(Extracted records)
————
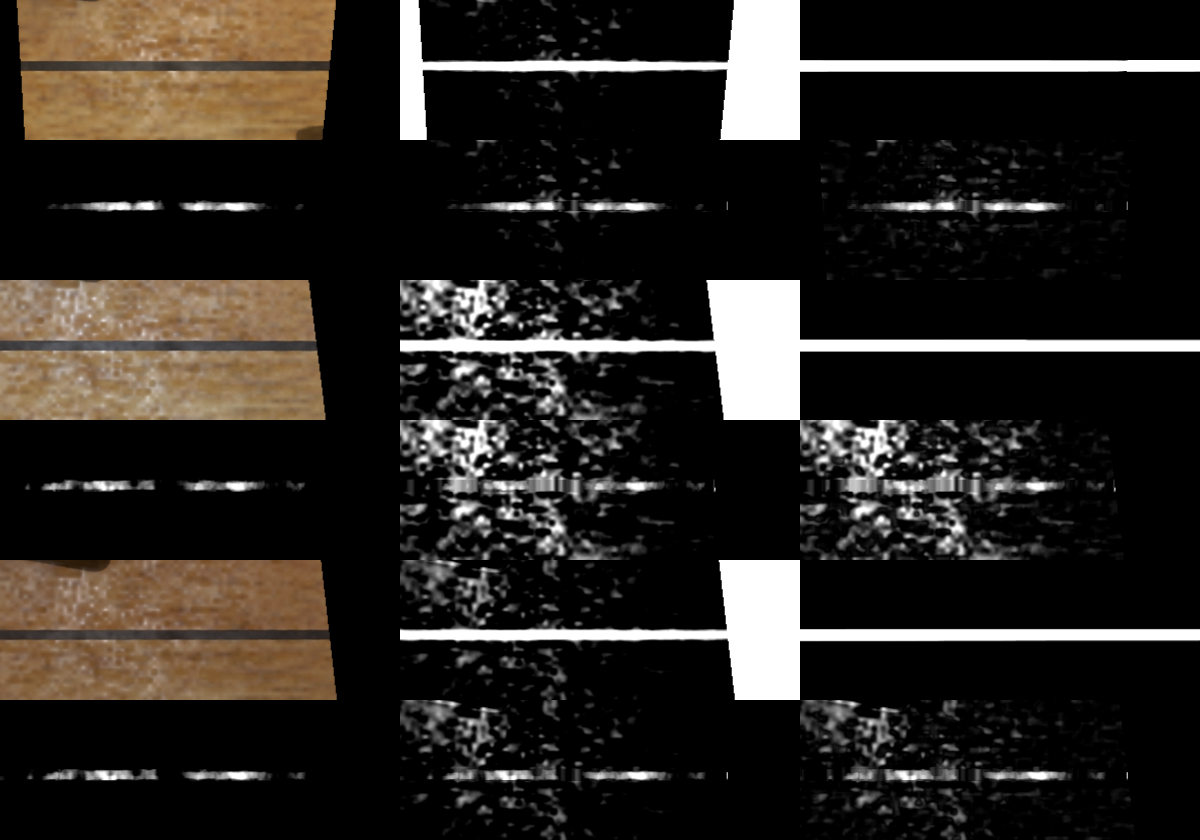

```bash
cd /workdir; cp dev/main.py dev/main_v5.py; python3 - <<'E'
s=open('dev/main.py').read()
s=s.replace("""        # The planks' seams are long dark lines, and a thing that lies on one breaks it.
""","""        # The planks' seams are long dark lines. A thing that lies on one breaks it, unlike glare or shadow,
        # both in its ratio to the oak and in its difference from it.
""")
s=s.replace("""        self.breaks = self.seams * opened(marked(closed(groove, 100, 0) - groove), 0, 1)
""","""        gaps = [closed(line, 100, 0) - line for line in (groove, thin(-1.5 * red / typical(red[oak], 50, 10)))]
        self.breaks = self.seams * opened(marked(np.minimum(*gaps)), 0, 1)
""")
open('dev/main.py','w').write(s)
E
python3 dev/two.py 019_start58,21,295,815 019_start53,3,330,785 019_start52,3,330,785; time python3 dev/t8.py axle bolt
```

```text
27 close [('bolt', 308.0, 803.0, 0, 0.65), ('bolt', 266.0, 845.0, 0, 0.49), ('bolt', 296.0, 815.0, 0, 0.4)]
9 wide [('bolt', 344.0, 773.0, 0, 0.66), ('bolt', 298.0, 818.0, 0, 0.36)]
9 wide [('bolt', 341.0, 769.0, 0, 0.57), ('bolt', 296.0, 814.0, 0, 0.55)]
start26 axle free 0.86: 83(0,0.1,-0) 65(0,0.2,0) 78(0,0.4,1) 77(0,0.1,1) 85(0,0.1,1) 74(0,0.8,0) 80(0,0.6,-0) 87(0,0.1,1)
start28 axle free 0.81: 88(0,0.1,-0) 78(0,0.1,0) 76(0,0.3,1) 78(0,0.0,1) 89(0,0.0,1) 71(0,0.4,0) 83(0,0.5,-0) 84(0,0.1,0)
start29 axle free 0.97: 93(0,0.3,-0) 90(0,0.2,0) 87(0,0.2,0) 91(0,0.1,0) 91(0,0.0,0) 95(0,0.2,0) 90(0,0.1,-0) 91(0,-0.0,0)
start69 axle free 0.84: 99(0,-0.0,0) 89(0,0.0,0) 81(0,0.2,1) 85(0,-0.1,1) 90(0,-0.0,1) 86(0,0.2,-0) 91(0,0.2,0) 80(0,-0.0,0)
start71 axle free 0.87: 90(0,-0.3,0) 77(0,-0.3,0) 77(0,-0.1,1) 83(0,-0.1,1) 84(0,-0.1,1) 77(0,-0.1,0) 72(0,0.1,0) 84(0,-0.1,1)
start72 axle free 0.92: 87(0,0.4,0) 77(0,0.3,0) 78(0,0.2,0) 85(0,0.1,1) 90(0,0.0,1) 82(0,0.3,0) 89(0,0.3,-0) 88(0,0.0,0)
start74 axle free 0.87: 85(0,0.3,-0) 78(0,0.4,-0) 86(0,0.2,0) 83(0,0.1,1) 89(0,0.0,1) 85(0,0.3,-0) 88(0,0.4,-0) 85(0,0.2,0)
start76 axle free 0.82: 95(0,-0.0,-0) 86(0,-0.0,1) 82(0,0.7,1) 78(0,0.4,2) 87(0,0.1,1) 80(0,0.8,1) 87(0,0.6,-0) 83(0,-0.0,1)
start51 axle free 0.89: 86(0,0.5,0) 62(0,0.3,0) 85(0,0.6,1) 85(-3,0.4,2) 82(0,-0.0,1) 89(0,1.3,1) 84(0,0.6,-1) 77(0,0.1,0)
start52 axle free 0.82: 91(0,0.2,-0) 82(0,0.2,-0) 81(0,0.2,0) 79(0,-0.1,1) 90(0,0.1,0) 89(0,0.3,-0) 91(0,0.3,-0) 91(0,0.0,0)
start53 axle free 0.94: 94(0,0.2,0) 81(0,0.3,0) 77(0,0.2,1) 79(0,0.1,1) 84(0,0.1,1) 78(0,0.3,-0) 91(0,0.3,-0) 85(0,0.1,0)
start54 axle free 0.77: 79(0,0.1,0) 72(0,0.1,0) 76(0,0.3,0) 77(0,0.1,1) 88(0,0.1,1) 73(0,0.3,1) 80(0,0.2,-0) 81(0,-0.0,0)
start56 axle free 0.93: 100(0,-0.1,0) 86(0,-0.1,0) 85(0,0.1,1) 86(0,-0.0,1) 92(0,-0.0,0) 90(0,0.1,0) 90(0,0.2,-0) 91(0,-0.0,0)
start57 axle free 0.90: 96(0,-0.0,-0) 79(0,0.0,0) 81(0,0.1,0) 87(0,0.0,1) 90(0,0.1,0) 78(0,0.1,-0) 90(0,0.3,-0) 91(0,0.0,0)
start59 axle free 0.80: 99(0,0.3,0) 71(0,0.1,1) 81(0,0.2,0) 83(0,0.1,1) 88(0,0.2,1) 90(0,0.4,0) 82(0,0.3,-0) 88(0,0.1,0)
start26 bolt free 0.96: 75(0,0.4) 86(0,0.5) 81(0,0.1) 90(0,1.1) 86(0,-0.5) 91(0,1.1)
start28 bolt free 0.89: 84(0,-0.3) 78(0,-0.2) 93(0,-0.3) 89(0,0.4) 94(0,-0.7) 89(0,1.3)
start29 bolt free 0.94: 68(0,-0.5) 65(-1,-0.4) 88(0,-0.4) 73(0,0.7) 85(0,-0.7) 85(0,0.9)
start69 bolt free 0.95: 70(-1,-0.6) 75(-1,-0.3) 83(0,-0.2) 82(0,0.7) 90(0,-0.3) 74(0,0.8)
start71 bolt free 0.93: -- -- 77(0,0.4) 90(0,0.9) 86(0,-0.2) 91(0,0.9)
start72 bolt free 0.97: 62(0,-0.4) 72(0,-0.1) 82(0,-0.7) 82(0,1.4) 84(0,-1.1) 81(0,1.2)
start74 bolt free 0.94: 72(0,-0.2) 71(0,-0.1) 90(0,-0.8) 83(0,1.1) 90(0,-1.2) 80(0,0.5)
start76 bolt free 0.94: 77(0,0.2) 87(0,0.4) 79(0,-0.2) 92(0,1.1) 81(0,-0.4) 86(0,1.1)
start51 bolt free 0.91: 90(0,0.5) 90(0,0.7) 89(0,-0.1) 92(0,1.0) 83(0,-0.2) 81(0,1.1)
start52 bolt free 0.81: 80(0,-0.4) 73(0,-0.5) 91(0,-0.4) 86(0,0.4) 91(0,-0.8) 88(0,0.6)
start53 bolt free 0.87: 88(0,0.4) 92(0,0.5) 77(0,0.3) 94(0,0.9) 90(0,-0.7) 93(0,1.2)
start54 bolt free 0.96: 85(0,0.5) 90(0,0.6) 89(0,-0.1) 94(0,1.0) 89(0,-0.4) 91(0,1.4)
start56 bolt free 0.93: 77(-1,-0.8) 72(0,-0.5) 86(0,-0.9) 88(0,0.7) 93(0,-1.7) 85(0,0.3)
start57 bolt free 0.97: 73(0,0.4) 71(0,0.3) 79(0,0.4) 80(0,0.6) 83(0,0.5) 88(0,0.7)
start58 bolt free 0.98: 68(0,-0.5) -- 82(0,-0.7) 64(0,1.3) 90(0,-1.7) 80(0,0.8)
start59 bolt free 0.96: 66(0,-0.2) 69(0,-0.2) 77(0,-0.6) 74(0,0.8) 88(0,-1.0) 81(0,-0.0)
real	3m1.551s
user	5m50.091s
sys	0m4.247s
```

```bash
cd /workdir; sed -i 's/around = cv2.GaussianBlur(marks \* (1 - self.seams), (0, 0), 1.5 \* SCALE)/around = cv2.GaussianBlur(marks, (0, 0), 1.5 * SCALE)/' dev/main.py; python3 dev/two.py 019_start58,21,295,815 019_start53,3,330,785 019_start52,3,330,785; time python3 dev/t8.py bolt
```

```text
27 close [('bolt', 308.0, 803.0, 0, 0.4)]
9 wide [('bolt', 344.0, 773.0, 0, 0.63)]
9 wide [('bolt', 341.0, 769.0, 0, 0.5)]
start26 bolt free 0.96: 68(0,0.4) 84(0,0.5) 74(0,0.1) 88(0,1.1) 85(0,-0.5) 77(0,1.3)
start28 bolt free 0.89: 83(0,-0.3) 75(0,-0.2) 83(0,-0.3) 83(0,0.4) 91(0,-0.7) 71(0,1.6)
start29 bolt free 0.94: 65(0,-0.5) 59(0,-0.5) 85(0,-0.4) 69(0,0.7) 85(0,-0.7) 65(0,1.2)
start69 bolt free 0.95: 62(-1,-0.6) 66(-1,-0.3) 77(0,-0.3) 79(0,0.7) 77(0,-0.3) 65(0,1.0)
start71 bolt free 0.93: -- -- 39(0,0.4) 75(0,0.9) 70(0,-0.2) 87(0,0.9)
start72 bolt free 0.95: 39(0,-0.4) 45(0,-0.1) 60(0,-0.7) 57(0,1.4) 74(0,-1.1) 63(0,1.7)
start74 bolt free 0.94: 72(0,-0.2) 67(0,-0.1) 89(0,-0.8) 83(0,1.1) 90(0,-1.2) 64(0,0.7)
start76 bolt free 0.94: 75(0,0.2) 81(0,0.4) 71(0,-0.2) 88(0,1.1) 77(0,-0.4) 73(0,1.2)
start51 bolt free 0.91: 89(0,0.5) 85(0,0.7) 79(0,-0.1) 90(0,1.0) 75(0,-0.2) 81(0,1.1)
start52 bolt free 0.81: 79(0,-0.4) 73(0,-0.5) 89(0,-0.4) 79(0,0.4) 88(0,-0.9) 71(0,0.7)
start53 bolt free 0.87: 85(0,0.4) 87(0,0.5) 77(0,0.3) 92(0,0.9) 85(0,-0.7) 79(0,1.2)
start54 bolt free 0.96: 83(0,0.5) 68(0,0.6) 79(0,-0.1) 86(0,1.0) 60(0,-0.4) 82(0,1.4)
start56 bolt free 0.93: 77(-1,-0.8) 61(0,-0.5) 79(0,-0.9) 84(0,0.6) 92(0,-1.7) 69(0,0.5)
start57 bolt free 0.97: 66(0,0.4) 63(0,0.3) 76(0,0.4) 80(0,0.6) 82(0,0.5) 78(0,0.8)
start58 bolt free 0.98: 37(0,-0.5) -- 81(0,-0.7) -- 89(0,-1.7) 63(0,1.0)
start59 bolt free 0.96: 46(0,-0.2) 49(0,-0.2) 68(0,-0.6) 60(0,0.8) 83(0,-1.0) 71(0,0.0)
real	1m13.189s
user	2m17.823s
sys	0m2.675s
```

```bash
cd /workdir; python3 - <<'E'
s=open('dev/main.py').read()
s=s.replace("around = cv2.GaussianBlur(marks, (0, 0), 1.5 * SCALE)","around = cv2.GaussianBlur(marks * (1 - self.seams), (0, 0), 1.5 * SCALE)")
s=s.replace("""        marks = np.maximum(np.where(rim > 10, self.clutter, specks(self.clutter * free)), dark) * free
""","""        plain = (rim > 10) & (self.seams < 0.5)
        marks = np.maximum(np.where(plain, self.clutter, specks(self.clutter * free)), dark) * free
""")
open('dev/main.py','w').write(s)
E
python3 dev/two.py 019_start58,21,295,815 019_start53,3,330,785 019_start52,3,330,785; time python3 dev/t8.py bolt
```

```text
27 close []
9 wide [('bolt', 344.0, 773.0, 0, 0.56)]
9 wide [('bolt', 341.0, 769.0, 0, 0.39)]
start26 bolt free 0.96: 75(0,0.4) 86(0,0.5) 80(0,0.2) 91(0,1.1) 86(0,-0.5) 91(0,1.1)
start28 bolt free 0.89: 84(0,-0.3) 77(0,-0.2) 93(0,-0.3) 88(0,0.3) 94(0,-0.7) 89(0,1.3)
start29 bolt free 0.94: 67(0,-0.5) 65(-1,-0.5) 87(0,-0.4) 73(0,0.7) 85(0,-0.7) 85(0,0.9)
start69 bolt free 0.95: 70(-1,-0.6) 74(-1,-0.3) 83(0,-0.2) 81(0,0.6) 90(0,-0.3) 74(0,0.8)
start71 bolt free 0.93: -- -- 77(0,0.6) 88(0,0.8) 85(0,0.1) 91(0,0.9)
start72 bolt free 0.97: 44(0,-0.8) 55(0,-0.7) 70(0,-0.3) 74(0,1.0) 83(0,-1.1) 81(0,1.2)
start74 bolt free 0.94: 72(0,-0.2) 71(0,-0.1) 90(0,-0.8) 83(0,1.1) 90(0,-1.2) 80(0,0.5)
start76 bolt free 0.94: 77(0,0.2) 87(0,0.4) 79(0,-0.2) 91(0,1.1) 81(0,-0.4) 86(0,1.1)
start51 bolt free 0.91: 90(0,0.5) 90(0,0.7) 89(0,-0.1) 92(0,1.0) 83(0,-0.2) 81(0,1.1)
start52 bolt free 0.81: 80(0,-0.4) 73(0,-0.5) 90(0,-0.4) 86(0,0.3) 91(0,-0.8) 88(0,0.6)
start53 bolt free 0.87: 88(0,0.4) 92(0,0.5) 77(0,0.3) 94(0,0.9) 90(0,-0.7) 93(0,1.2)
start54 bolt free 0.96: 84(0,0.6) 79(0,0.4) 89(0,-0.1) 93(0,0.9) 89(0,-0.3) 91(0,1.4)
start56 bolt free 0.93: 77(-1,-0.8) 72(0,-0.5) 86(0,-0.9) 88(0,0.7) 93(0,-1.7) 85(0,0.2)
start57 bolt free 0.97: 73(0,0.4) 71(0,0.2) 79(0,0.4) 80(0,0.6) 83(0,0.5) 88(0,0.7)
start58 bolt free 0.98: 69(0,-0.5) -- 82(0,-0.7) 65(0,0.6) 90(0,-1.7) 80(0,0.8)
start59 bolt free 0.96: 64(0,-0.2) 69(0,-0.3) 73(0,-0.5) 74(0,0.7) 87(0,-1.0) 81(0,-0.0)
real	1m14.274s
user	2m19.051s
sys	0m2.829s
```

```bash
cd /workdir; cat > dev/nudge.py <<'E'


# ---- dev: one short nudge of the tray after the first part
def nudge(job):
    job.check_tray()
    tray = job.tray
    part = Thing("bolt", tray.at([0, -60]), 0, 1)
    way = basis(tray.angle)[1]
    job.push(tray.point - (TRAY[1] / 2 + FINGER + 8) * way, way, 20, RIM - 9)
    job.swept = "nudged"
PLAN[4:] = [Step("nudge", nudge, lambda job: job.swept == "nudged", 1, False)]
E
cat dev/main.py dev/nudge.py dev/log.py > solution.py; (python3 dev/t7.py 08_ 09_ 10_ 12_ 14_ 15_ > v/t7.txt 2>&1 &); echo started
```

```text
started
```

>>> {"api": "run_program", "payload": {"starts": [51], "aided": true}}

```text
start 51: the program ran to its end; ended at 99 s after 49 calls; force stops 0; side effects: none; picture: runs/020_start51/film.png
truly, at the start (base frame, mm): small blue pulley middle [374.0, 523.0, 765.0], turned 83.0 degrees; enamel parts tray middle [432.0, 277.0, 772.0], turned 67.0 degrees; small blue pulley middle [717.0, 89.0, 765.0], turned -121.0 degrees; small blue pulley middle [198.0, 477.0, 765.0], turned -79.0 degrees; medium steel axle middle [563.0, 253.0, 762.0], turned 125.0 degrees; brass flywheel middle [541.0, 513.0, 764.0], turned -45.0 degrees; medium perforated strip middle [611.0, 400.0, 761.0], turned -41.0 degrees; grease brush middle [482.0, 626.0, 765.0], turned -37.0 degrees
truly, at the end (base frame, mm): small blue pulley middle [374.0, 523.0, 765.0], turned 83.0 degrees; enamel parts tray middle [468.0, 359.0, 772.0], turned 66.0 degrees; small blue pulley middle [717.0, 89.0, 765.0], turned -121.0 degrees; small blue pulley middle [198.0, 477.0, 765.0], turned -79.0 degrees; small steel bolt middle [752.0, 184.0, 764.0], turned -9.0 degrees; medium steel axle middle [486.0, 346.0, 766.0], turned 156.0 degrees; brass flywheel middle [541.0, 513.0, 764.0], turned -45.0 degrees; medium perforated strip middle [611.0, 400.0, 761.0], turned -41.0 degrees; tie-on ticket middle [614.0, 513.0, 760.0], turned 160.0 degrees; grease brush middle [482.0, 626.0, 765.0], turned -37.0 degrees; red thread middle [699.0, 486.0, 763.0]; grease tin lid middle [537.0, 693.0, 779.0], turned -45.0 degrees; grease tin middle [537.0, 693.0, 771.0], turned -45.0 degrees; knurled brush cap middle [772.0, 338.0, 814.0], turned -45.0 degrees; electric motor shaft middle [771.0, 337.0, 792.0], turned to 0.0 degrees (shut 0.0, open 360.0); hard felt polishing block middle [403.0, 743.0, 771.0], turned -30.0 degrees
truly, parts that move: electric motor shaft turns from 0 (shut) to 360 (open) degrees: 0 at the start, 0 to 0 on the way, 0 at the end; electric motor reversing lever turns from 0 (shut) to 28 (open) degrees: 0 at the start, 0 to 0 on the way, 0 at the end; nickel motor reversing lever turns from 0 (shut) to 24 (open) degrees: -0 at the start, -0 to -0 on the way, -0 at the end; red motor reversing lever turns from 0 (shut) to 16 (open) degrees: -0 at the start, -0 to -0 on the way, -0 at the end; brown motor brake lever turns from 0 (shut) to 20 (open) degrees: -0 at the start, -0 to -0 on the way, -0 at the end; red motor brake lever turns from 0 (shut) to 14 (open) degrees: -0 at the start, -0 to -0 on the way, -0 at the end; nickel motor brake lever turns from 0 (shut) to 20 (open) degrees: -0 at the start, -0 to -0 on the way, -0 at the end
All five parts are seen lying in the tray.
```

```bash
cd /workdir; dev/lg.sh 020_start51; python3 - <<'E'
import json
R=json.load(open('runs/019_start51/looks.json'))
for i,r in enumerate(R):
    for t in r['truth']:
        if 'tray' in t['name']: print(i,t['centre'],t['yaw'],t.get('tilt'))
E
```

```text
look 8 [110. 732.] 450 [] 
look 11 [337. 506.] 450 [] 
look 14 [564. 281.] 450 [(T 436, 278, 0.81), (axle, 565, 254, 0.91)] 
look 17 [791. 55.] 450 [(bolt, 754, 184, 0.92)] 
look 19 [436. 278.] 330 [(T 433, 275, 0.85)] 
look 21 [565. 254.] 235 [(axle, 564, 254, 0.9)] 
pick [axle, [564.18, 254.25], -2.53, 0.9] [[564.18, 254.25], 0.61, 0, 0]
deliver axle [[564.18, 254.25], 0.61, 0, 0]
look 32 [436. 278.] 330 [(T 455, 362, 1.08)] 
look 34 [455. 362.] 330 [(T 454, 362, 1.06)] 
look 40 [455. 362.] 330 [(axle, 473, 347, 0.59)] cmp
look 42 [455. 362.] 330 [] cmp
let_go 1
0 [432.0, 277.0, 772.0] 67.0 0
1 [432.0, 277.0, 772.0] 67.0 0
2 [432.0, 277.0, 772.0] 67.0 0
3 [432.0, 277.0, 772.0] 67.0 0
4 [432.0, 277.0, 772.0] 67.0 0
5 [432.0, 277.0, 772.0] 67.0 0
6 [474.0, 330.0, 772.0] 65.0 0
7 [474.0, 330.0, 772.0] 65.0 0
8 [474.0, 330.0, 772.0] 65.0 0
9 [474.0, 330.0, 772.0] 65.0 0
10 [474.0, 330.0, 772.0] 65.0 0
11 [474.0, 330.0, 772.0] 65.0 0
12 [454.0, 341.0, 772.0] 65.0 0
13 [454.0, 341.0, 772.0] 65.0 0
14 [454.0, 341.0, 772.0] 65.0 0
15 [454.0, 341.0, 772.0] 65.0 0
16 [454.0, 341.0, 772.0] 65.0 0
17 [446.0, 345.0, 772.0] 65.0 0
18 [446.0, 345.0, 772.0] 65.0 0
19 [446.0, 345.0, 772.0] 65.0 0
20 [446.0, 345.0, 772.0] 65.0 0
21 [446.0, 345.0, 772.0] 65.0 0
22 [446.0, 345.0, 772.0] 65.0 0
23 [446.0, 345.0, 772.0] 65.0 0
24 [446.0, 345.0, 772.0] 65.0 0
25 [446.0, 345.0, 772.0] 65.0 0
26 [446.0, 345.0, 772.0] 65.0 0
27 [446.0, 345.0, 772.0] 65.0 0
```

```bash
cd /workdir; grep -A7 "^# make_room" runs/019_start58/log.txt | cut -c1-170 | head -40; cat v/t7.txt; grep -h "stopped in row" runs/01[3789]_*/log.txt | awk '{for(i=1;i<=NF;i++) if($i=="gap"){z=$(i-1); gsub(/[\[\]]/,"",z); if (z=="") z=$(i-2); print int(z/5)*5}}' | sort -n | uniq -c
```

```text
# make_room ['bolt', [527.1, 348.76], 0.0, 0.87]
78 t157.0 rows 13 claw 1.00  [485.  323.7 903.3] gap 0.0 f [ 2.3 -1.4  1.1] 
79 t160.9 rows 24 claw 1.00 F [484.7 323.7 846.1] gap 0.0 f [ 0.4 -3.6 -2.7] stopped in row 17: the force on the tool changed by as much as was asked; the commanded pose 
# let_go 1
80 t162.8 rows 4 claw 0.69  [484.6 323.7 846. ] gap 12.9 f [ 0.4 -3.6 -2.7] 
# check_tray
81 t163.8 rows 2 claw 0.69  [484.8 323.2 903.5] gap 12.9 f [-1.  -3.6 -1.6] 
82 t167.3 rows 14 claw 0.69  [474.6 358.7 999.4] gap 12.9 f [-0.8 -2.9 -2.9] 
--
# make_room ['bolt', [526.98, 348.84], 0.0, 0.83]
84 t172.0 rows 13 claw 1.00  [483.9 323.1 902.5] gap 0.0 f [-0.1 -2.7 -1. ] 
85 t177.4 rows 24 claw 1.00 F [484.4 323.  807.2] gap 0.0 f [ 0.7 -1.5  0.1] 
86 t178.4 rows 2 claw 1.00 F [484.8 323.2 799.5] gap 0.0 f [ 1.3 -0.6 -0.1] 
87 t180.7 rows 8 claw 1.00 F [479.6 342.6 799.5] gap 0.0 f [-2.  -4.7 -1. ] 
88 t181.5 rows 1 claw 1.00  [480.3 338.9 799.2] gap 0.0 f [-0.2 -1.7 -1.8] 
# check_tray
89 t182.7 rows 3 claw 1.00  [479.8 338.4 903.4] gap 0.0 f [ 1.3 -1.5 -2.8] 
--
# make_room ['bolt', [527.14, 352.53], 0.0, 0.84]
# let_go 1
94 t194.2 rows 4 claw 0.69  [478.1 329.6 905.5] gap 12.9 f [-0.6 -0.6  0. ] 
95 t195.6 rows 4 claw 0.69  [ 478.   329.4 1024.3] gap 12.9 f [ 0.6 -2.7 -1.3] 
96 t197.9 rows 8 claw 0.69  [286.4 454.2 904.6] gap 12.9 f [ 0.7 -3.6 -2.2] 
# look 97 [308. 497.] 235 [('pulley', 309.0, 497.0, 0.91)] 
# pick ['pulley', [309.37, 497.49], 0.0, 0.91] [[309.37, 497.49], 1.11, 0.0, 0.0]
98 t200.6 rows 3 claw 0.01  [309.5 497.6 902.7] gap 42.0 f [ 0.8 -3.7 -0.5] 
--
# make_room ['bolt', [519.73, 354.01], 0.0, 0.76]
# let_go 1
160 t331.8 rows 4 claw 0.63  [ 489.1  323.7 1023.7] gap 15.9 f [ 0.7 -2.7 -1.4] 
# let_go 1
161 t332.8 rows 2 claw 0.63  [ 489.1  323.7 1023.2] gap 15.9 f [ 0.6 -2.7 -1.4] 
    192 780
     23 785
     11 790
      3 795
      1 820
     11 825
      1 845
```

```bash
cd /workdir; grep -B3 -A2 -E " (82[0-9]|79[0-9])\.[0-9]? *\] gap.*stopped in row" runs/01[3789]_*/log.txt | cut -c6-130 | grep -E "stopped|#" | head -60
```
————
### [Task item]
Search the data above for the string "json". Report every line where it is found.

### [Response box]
import json
R=json.load(open('runs/019_start51/looks.json'))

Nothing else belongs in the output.